Maybe The Next Show On A Murdered Girl Will Feature A Reference To Teddy
First, the story, from the NYPost:
House Majority Leader Tom DeLay has fired off an angry letter to NBC, saying a character on Wednesday's "Law & Order: Criminal Intent" "slurred" him.In the episode, Detectives Goren and Eames were investigating a right-wing group's connection to the murder of an appellate judge.
"Maybe we should put out an APB [all-points bulletin] for somebody in a Tom DeLay T-shirt," said Eames.
In his letter to NBC entertainment chief Jeff Zucker, DeLay wrote, "This manipulation of my name and trivialization of the sensitive issue of judicial security represents a reckless disregard for the suffering initiated by recent tragedies and a great disservice to public discourse."
"Law & Order" creator/executive producer Dick Wolf fired back, "Up until today, it was my impression that all of our viewers understood that these shows are works of fiction . . . "but I do congratulate Congressman DeLay for switching the spotlight from his own problems to an episode of a TV show."

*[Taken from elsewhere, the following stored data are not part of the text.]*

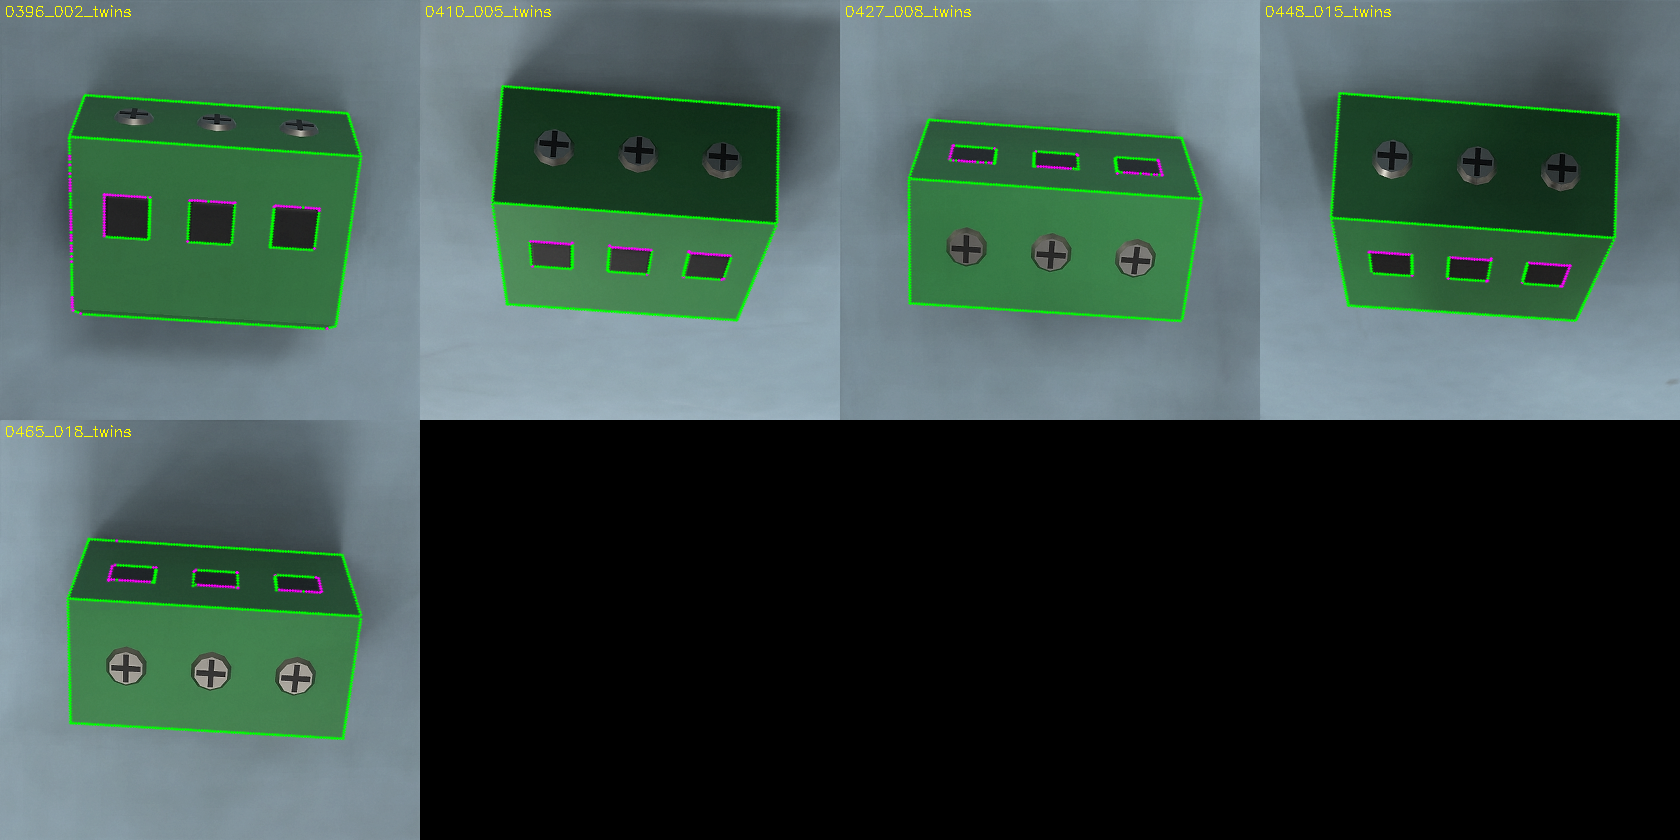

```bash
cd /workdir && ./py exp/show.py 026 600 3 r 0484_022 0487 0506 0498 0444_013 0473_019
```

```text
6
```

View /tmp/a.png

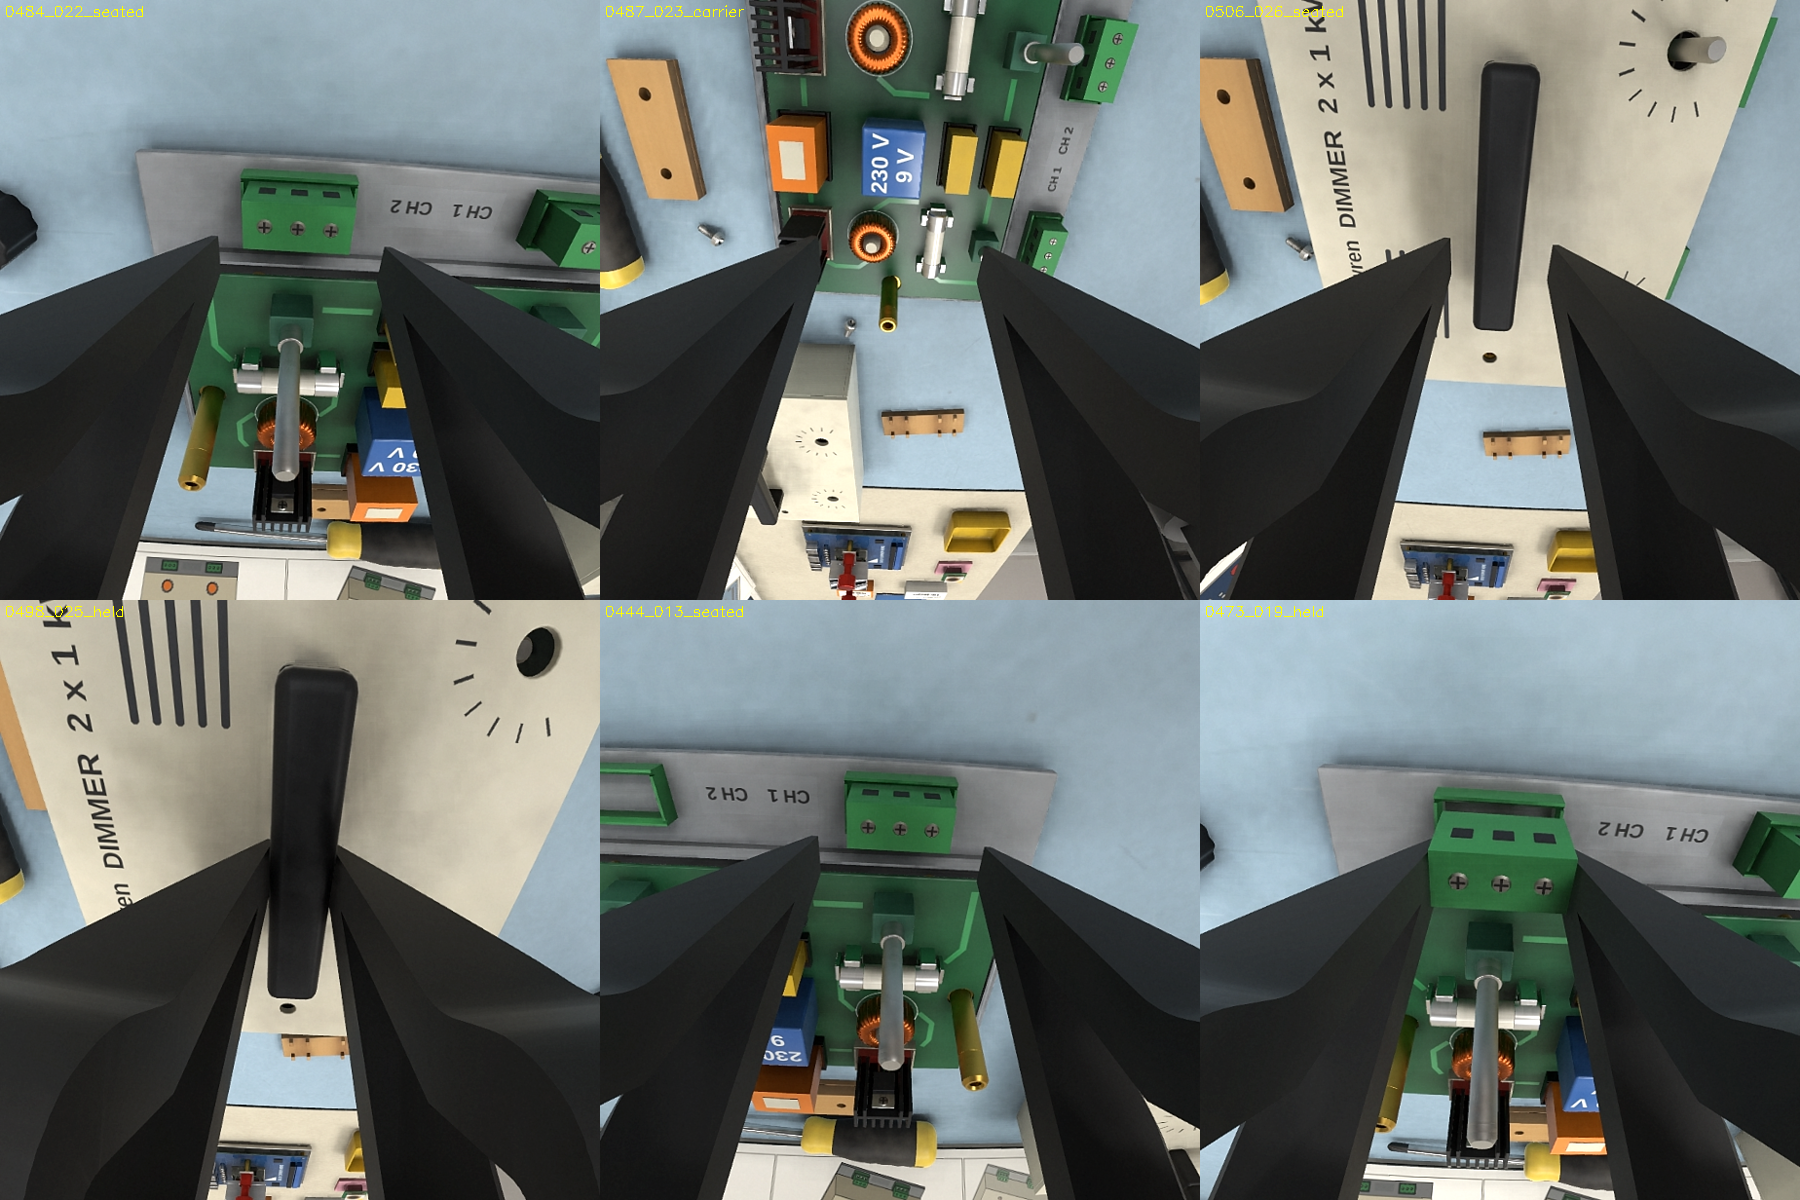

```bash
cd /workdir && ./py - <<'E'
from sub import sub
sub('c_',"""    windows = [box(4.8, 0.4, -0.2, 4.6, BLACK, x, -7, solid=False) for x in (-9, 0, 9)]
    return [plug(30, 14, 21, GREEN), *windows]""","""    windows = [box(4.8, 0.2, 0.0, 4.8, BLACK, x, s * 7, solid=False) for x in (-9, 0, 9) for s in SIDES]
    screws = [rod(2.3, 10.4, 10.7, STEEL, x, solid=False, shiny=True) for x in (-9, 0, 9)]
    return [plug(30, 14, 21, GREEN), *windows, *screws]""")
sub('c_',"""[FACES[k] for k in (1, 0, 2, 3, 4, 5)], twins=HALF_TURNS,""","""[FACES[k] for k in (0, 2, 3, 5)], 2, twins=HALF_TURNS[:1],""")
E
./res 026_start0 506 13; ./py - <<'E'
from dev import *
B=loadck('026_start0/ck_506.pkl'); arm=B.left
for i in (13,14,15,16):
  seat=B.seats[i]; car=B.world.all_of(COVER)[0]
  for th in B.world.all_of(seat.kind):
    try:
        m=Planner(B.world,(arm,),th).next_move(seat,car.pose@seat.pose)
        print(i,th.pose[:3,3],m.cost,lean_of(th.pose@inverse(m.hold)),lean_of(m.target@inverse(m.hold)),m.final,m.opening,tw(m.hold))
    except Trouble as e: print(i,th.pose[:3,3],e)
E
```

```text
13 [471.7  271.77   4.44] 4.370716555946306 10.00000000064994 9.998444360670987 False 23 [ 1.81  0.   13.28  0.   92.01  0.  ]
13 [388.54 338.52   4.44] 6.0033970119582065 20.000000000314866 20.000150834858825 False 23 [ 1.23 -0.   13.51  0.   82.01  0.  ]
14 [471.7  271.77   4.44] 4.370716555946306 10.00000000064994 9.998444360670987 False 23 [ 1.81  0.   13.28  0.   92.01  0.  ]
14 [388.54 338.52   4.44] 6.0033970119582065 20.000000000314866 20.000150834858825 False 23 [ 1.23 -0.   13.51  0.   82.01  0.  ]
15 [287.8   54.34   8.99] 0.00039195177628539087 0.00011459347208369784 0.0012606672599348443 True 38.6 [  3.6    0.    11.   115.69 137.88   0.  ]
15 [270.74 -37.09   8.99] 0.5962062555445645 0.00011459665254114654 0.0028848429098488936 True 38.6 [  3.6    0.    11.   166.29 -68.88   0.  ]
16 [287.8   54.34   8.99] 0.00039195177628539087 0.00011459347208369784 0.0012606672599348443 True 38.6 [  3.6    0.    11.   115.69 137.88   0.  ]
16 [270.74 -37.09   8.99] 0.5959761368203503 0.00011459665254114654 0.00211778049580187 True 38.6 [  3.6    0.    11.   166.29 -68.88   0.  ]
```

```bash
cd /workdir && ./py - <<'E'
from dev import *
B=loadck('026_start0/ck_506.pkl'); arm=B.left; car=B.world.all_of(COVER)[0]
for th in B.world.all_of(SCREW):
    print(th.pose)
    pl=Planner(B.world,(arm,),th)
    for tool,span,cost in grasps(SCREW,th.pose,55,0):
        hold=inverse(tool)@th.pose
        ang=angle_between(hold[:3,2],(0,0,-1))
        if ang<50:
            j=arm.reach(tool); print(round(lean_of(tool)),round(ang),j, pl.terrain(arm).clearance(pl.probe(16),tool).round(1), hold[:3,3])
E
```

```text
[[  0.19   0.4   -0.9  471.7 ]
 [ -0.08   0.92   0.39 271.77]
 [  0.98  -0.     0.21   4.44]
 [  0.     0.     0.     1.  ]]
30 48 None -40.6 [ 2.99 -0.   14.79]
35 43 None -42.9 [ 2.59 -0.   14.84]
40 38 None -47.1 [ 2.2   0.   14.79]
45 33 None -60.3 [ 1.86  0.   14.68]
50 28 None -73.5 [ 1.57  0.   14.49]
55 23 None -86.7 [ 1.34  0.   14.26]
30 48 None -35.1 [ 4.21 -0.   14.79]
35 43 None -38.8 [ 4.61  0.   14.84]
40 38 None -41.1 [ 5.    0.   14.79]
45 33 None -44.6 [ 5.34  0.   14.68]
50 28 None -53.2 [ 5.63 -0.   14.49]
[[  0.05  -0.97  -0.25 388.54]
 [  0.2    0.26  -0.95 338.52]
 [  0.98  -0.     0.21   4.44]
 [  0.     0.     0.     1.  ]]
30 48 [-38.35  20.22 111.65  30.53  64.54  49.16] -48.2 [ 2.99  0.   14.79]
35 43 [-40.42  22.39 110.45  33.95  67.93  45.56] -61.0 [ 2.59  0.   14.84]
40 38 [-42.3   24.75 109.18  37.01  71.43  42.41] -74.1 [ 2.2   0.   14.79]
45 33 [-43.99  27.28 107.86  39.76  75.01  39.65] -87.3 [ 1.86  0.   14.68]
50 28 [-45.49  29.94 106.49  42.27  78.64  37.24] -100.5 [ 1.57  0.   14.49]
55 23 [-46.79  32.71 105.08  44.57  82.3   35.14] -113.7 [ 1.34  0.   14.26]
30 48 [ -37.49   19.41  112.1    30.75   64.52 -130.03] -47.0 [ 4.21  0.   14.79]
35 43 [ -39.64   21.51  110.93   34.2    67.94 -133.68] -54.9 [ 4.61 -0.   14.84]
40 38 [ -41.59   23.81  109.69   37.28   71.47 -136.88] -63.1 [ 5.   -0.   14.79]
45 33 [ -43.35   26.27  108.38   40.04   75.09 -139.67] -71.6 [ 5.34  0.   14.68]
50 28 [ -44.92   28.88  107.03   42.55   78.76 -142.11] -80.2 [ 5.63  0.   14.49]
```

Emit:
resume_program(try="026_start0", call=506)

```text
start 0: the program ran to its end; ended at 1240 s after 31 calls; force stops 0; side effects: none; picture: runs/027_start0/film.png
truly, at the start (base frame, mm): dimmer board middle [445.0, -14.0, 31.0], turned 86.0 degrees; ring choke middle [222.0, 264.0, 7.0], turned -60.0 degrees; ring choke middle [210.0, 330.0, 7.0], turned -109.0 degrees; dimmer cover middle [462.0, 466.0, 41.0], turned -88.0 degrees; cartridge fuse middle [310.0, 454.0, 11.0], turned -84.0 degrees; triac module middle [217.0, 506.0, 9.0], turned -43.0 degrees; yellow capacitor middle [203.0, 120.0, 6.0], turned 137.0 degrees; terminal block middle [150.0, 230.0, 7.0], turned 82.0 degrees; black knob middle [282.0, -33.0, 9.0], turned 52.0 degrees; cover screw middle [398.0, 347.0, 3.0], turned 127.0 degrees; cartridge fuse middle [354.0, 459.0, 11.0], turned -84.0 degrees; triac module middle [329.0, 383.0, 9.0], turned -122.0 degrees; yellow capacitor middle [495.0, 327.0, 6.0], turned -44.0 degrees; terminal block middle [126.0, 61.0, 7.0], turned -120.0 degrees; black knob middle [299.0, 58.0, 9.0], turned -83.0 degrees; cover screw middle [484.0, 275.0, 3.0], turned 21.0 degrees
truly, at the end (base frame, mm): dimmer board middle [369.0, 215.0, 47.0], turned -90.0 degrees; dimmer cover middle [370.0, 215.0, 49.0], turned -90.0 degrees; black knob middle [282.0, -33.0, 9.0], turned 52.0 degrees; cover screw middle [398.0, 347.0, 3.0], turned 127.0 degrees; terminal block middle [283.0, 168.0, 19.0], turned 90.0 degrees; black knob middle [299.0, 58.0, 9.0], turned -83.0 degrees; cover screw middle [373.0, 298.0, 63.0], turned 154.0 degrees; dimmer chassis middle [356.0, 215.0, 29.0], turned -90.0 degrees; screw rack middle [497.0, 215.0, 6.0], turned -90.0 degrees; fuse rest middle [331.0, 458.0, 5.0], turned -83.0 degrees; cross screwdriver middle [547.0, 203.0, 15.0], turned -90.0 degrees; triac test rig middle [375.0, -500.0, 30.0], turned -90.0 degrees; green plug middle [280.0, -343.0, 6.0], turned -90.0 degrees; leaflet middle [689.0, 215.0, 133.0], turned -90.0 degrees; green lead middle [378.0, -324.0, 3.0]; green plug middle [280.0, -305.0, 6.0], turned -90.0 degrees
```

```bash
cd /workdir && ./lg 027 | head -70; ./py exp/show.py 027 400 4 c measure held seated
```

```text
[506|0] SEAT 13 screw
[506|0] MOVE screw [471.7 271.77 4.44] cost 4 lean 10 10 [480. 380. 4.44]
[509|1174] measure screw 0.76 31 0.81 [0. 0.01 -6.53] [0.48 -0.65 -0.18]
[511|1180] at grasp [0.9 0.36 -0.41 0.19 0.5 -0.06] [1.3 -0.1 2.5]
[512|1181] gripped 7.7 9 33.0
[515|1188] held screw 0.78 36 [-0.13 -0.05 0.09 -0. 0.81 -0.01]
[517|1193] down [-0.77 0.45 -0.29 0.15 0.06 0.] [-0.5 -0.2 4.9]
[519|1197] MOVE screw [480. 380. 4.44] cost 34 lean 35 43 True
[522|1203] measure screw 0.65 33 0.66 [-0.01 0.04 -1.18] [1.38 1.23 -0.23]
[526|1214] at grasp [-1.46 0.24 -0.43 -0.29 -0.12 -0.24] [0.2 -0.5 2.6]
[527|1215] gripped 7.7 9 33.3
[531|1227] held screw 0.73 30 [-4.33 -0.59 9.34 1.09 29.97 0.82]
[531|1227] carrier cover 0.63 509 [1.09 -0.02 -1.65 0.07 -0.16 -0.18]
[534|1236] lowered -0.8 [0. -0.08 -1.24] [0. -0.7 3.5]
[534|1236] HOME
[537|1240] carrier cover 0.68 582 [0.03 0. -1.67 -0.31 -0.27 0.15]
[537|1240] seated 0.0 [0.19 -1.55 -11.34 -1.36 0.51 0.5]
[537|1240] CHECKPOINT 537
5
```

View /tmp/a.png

DeLay has been in hot water over alleged ethics violations.
Let's discount DeLay's bruised ego. The big problem here is that Dick Wolf is getting away with linking judicial murders to a right-wing group.
A couple weeks ago, a federal judge whose husband and mother were murdered also wrongly attacked the right, when her criticisms should have been directed to the federal government for not protecting judges against unpolitical nutcases like the one who murdered her loved ones.
Now Wolf has picked up this biased thread. He needs to disclipline the raging leftist hormones of his screenwriting crew. And he also needs a new key message writer. When you put a real persons name in a work of fiction, it becomes something other than a work of fiction.